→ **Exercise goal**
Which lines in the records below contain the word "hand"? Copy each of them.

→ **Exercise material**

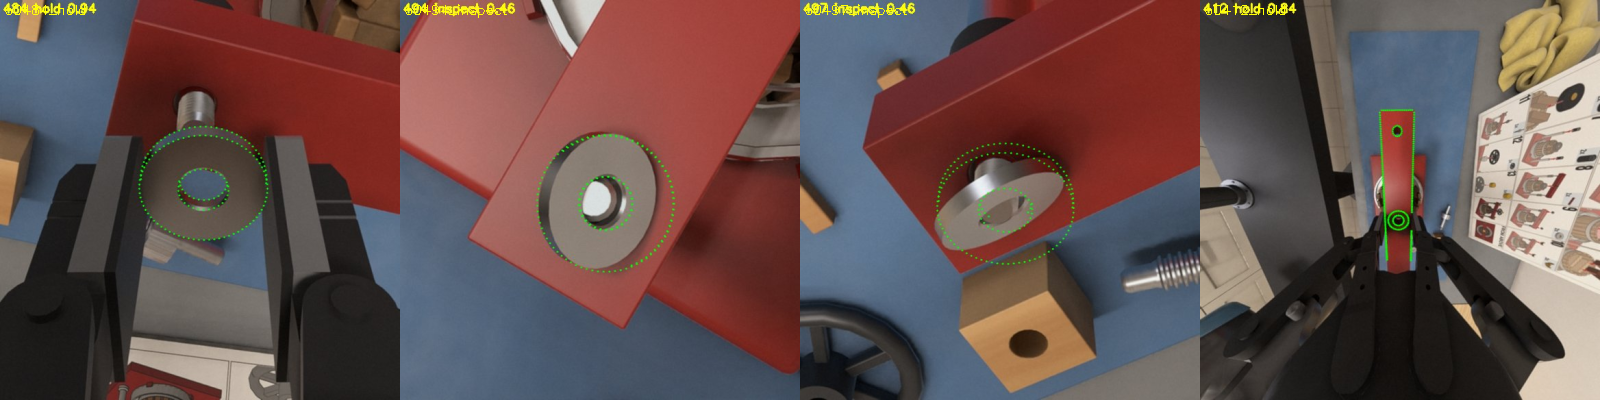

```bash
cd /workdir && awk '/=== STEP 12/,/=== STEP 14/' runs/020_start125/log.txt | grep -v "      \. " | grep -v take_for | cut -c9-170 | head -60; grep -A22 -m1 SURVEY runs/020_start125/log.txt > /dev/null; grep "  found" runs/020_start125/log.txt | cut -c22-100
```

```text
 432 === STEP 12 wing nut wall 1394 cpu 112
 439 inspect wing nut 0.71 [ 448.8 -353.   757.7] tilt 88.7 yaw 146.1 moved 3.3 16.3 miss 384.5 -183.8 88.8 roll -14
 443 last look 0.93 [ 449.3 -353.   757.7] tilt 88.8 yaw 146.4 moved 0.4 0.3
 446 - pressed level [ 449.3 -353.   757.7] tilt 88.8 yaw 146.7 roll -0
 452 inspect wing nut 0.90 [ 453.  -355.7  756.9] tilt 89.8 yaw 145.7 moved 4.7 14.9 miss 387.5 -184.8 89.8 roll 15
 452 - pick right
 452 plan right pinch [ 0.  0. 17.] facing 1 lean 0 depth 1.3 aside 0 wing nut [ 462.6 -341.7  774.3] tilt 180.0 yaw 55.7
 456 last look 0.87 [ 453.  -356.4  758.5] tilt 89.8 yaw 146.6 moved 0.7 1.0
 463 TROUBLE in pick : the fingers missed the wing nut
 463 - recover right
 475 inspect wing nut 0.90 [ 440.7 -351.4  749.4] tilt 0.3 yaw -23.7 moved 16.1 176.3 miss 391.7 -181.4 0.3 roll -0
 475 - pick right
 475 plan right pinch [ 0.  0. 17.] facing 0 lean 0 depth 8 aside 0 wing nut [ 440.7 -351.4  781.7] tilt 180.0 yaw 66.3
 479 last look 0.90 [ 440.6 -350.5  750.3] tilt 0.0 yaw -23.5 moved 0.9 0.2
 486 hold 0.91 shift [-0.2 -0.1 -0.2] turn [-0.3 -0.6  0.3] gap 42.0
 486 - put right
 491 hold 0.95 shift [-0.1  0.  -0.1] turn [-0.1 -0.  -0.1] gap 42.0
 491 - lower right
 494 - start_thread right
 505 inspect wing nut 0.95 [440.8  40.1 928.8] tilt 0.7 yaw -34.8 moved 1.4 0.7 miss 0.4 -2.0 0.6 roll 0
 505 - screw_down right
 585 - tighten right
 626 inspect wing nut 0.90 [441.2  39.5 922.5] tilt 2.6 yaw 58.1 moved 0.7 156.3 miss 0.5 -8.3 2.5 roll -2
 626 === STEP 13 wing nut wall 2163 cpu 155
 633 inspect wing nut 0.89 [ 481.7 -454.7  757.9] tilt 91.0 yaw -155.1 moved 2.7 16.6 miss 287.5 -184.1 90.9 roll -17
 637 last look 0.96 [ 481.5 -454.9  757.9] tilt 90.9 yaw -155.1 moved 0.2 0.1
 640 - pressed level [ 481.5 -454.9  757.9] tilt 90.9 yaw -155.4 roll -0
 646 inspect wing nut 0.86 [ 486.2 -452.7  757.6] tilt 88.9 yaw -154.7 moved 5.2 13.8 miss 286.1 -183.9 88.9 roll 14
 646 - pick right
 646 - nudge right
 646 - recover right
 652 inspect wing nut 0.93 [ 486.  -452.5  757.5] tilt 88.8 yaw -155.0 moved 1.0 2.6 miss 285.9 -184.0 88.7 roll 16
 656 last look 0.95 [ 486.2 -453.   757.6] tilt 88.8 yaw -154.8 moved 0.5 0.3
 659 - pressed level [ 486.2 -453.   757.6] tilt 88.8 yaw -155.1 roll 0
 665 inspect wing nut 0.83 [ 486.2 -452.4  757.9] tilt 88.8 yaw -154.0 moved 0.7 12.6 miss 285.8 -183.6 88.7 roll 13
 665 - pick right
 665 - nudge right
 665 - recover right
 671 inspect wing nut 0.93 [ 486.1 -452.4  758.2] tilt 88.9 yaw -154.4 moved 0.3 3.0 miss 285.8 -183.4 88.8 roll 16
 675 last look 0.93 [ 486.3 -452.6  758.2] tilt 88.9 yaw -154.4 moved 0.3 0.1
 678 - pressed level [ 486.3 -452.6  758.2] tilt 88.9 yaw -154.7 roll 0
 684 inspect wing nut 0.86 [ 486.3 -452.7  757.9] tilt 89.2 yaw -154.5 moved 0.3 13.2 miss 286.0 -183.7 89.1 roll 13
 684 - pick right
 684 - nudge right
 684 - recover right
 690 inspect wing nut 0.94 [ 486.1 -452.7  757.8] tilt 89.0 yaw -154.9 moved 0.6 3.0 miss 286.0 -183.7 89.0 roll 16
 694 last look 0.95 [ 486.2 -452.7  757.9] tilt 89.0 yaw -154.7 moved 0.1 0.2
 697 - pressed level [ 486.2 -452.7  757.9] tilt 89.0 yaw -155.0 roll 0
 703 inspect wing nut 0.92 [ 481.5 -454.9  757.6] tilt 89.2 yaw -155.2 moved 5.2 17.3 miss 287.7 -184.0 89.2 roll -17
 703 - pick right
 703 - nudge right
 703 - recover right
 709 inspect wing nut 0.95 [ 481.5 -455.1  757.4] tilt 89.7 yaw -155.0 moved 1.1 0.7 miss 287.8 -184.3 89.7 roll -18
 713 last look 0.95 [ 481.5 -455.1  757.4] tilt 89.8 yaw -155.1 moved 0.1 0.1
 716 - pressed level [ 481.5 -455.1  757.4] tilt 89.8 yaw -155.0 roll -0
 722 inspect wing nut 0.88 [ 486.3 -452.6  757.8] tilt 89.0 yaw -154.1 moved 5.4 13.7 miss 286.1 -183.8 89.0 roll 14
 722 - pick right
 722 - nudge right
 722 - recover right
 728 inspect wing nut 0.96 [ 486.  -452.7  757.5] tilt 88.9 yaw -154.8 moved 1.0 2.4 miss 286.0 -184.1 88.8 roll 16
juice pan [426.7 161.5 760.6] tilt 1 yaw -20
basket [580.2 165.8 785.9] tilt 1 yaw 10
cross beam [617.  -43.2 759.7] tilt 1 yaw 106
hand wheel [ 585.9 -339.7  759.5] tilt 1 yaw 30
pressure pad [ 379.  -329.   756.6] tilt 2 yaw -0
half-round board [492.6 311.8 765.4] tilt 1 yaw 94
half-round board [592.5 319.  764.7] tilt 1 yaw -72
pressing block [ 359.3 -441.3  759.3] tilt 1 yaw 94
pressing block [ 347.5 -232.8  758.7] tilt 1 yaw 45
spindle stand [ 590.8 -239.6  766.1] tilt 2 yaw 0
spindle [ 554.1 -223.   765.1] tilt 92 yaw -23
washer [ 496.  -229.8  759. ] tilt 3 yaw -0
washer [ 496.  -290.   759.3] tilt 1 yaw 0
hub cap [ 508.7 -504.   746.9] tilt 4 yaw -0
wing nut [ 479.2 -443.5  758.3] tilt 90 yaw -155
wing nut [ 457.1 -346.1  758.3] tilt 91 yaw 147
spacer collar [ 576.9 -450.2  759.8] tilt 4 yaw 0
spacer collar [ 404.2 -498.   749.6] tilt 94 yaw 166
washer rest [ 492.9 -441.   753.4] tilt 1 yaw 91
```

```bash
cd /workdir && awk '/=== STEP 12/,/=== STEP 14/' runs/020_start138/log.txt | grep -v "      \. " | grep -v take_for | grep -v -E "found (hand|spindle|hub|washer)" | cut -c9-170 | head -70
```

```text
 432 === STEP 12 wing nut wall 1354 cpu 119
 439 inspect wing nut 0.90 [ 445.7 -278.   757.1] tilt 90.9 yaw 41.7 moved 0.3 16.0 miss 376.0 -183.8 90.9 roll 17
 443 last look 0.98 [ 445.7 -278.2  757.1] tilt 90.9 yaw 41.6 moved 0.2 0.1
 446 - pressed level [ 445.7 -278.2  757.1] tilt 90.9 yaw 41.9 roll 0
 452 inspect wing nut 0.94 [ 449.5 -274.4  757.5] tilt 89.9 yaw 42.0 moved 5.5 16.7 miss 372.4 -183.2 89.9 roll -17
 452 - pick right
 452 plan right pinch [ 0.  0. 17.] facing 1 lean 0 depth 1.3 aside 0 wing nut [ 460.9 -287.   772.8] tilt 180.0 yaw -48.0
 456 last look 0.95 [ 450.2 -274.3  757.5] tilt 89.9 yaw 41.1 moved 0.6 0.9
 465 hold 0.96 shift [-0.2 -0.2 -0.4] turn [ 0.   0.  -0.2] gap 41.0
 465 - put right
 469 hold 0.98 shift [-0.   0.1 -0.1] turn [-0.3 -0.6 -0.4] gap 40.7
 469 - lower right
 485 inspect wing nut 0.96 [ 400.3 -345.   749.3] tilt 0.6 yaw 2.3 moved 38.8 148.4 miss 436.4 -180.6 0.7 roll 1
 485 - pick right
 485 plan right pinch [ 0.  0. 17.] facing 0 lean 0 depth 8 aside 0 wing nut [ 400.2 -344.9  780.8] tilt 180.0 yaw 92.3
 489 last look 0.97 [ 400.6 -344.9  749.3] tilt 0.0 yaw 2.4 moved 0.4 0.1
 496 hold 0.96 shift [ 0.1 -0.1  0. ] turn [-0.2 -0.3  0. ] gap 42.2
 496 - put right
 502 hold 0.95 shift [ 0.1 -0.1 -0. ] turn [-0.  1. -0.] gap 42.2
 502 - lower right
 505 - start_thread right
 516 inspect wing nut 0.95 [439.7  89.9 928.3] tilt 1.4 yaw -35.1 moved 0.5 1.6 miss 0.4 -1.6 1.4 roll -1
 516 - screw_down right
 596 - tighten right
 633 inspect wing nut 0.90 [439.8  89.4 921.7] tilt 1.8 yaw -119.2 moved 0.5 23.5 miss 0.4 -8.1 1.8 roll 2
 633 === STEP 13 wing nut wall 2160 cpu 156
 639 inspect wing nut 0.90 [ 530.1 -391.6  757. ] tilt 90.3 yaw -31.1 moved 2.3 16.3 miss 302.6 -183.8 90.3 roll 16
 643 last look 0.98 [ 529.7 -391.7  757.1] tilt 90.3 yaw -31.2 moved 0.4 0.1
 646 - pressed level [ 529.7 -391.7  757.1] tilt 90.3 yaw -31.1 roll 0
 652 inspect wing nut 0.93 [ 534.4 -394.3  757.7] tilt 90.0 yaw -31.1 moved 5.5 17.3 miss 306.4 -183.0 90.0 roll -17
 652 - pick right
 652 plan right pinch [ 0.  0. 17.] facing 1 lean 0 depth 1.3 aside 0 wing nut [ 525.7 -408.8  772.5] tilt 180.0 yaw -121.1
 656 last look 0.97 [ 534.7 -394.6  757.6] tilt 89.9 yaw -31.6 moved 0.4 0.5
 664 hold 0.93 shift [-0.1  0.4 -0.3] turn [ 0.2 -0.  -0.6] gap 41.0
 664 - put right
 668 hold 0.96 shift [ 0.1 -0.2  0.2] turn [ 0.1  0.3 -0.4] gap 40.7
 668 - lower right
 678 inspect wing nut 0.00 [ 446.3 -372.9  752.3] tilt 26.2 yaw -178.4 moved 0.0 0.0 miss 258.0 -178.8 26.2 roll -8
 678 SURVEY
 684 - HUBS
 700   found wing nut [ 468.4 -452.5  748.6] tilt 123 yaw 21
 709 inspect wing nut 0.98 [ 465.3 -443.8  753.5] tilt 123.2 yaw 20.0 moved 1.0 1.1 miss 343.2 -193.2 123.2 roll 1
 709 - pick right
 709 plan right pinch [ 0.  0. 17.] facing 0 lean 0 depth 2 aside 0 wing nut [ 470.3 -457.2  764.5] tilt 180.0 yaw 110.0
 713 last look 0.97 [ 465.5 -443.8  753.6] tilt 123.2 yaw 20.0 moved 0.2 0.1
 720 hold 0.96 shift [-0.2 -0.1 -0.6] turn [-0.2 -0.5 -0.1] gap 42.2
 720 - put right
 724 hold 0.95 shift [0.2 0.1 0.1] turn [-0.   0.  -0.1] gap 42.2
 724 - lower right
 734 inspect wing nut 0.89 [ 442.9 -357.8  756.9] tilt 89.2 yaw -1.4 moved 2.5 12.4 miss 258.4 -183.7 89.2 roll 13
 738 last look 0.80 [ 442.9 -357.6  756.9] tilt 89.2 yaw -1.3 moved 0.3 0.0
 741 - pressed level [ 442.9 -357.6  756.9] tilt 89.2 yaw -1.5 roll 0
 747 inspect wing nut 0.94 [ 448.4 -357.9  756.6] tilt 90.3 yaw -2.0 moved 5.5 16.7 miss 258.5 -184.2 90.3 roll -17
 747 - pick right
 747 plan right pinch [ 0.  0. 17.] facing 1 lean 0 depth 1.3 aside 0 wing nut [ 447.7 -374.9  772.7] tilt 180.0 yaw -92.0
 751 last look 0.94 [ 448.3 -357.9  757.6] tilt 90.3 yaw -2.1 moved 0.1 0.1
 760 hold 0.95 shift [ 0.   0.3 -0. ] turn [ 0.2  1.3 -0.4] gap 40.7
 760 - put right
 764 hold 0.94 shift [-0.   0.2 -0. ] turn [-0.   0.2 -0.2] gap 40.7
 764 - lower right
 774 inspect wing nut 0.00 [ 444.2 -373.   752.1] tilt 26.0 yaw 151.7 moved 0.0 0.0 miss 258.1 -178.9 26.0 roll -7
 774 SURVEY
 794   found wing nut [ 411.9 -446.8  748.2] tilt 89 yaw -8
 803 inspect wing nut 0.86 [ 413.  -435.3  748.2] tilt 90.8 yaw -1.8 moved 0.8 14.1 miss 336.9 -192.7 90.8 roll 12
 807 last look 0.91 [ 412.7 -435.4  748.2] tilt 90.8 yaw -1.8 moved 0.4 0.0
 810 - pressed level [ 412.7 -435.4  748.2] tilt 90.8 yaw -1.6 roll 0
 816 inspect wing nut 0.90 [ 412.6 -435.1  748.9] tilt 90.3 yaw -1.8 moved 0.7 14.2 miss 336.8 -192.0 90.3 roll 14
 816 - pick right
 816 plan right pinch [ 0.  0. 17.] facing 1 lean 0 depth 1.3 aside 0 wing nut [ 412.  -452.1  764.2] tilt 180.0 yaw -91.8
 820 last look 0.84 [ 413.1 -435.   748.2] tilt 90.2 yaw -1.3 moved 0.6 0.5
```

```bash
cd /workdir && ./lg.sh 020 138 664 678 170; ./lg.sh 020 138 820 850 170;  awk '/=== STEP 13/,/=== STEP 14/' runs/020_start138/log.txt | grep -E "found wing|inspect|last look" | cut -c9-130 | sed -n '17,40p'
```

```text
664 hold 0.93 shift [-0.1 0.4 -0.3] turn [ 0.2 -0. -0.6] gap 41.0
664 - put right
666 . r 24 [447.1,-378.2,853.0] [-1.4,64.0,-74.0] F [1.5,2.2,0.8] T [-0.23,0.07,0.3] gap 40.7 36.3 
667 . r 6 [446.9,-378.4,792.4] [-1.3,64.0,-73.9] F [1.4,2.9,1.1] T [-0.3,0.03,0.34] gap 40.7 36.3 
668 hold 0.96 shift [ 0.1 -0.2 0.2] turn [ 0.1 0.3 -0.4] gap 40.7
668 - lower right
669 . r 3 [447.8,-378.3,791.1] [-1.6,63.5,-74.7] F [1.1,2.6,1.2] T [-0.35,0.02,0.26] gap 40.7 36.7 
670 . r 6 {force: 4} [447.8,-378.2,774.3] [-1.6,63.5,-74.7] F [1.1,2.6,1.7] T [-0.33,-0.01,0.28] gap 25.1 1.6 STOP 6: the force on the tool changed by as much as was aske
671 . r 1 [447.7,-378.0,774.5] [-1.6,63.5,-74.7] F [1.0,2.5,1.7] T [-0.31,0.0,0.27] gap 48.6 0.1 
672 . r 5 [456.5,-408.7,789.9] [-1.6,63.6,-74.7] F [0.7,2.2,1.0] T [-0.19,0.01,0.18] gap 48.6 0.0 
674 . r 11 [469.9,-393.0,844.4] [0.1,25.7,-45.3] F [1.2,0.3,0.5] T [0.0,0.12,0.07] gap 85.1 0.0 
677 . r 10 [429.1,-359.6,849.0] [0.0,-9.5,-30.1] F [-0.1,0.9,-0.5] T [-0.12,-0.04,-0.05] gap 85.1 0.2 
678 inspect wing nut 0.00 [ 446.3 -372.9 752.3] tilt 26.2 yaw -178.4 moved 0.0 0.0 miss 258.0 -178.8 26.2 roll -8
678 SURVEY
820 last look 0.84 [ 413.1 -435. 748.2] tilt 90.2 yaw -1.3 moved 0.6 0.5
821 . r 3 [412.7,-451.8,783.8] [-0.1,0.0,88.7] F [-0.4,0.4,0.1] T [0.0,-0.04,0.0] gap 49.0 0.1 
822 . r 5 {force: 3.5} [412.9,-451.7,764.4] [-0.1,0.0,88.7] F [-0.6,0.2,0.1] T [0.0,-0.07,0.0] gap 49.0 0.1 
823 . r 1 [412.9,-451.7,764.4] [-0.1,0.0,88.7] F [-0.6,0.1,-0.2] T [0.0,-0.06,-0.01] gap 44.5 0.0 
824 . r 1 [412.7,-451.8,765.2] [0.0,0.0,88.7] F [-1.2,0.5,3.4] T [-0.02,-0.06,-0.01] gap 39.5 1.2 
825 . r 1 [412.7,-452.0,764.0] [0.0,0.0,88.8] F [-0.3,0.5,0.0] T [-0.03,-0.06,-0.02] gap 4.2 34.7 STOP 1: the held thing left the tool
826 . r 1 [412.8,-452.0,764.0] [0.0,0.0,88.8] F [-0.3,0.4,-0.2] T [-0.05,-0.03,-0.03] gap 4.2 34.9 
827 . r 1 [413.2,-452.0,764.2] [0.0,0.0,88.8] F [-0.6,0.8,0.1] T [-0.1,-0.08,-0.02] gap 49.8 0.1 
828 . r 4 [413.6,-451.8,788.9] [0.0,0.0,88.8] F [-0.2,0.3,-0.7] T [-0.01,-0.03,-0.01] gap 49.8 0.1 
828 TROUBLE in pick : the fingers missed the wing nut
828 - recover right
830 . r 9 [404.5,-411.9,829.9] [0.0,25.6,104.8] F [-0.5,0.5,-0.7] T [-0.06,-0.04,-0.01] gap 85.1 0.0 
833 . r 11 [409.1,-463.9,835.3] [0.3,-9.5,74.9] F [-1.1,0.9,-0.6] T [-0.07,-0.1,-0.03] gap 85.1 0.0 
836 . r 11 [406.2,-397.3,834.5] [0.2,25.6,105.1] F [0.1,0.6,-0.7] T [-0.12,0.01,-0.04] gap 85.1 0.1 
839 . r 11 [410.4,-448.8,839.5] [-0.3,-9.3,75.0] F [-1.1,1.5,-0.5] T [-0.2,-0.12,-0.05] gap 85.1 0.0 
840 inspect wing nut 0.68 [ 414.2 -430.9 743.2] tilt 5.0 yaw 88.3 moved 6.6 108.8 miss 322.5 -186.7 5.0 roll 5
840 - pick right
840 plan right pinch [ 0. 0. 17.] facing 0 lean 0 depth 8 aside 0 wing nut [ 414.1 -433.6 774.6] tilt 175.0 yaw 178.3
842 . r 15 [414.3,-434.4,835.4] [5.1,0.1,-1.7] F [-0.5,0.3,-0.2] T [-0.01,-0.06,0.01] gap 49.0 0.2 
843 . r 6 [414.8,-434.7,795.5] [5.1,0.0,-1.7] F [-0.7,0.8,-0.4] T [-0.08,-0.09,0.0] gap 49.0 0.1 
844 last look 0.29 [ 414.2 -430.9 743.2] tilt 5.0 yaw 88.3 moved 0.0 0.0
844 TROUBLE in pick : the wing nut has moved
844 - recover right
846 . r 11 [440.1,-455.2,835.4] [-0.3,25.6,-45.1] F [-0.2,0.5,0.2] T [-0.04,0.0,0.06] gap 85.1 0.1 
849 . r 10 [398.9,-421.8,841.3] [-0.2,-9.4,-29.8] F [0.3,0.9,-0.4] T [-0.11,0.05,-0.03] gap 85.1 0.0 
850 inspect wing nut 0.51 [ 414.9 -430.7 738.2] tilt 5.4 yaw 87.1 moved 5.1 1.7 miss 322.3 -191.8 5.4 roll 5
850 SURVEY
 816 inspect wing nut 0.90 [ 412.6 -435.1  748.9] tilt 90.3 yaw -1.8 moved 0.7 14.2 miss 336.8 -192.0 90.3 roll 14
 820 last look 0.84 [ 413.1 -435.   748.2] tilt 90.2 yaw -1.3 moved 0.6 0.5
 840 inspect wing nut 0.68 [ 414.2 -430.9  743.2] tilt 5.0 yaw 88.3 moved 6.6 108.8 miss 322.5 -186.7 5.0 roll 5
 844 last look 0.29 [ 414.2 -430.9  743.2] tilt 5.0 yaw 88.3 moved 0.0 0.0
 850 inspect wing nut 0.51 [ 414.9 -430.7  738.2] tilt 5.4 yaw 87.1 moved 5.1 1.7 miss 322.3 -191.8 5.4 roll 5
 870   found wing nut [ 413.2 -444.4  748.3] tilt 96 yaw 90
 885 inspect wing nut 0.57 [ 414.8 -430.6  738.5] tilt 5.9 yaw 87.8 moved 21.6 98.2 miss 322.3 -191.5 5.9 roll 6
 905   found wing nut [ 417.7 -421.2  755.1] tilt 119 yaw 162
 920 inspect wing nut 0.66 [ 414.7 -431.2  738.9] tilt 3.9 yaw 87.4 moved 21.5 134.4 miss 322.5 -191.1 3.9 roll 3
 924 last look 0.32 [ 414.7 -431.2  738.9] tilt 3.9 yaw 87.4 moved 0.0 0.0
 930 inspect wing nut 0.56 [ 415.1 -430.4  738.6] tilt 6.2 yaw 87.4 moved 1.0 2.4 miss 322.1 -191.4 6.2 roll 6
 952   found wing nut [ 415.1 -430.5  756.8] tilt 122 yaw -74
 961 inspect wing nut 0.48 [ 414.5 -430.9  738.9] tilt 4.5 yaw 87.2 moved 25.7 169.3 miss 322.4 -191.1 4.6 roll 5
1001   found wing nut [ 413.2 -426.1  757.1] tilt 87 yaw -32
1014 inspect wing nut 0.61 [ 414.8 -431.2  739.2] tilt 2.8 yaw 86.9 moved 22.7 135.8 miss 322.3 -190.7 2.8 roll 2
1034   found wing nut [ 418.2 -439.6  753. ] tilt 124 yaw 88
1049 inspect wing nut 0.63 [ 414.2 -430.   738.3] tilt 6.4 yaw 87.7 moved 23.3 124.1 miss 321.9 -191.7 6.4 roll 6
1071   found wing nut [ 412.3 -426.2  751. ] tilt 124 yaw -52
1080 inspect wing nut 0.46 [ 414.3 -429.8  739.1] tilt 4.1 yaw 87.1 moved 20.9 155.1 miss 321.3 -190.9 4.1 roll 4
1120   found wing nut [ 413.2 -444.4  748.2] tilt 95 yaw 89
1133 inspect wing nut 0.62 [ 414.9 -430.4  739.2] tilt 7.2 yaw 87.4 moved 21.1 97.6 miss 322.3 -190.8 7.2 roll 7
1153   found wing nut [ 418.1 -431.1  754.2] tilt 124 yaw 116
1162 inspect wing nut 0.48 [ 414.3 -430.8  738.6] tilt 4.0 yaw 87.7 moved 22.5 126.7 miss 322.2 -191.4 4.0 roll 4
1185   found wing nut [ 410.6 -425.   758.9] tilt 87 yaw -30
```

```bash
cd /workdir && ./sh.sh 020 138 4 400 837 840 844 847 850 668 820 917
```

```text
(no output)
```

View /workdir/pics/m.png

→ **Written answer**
hand wheel [ 585.9 -339.7  759.5] tilt 1 yaw 30
cd /workdir && awk '/=== STEP 12/,/=== STEP 14/' runs/020_start138/log.txt | grep -v "      \. " | grep -v take_for | grep -v -E "found (hand|spindle|hub|washer)" | cut -c9-170 | head -70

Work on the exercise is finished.